In the very same decision of the Supreme Court ( (2002) 3 SCC 676 : (2002) 2 MLJ 115, it has been further held as follows at p. 119 of MLJ: “But there are certain conditions which are required to be fulfilled if a transferee wants to defend or protect his possession under Section 53-A of the Act. The necessary conditions are: (1) there must be a contract to transfer; for consideration of any immovable property; (2) the contract must be in writing, signed by the transferor, or by someone on his behalf; (3) the writing must be in such words from which the terms necessary to construe the transfer can be ascertained; (4) the transferee must in part-performance of the contract take possession of the property, or of any part thereof; (5) the transferee must have done some act in furtherance of the contract; and (6) the transferee must have performed or be willing to perform his part of the contract.” 26. In the light of the dictum, the defendant cannot seek protection under Section 53-A of the Transfer of Property Act.
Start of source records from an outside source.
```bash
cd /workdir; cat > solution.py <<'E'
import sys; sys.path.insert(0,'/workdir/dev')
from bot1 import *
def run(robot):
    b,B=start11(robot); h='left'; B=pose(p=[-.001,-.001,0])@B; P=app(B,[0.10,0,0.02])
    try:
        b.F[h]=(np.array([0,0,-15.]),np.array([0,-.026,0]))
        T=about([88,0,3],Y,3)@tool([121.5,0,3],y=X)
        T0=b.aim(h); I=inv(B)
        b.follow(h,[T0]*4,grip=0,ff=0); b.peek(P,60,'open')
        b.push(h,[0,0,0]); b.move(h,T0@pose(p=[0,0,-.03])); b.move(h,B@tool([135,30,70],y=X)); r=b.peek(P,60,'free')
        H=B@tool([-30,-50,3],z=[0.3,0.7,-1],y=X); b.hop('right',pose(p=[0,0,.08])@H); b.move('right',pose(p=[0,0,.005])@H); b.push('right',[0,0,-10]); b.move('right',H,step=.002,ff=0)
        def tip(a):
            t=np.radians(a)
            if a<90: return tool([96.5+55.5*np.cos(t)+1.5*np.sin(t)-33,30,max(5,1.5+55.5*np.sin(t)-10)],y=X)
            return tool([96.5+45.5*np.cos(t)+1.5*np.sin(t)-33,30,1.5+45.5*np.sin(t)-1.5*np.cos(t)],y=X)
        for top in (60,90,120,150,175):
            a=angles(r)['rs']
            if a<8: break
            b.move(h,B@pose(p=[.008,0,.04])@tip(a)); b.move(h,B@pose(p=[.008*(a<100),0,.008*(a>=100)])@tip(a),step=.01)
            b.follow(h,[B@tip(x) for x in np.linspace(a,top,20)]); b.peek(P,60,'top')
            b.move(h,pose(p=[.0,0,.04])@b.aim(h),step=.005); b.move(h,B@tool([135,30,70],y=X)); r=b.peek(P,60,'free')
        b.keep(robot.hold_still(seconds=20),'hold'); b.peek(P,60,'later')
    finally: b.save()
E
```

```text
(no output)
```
Therefore, it is held that the lower Appellate Court has correctly held that the defendant is not entitled to protection under Section 53-A of Transfer of Property Act and that there was also no suppression of material facts. Both the substantial questions of law formulated by this Court are answered accordingly. 27. In view of the above, the appeal fails and therefore it stands dismissed. The appellant is directed to deliver possession of the suit property to the respondent within three months from the date of judgment. There is no order as to costs.